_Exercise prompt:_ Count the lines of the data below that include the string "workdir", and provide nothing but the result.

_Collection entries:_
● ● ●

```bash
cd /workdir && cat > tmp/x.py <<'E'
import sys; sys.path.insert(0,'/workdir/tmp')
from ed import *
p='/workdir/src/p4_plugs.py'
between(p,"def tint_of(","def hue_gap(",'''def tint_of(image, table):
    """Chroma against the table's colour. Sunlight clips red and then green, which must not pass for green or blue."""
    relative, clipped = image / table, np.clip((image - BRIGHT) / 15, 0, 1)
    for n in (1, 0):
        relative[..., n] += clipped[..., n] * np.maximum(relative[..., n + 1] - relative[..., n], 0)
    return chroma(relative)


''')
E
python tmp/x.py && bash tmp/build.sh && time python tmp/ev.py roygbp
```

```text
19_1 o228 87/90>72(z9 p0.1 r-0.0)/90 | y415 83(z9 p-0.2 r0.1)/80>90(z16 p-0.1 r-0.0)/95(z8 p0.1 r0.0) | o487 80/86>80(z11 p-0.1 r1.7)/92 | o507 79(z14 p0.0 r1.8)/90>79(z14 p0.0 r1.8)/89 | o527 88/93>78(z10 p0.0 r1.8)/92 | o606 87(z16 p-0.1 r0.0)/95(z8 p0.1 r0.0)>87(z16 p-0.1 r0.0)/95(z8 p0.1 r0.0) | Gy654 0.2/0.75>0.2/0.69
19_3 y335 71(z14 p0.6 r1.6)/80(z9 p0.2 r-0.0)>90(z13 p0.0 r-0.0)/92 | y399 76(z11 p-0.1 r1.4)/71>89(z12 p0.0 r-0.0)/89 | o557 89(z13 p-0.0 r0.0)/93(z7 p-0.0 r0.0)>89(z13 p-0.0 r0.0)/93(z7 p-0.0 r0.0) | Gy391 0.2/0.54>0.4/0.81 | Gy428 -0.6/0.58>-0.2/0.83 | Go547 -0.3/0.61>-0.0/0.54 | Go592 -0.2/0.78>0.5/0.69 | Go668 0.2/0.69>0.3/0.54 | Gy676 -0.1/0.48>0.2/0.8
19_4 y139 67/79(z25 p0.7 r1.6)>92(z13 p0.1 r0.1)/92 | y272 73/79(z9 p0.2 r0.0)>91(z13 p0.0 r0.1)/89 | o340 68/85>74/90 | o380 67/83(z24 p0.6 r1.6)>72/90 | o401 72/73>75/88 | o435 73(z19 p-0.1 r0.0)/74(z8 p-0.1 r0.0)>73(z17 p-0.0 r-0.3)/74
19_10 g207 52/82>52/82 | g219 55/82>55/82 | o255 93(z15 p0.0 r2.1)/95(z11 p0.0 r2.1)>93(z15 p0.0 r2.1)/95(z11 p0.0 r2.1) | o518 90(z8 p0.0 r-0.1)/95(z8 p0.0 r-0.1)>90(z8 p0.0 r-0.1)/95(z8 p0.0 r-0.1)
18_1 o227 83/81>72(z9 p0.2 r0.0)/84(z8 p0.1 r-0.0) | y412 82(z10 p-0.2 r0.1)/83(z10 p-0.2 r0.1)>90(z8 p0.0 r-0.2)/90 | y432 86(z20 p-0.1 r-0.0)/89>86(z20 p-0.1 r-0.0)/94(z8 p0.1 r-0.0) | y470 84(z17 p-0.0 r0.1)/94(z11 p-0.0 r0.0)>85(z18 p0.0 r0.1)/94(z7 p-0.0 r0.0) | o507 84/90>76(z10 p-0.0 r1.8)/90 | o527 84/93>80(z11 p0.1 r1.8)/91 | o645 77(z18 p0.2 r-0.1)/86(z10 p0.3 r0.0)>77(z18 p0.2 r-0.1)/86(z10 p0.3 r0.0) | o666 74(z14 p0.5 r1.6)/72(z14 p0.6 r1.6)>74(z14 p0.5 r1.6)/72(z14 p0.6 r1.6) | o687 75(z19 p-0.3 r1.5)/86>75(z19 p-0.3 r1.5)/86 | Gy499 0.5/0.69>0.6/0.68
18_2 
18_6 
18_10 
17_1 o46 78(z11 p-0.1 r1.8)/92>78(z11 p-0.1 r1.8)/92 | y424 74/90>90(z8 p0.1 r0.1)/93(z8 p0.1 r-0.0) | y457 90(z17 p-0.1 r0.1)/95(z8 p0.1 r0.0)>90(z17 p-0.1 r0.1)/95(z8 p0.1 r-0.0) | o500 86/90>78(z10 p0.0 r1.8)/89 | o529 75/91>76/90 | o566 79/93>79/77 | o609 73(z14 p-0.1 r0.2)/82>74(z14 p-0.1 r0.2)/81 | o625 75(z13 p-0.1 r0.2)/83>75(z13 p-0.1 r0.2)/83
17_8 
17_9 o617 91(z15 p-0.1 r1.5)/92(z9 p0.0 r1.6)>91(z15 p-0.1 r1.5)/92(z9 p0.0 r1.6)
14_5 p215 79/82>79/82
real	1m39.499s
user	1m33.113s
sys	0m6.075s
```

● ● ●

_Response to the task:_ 3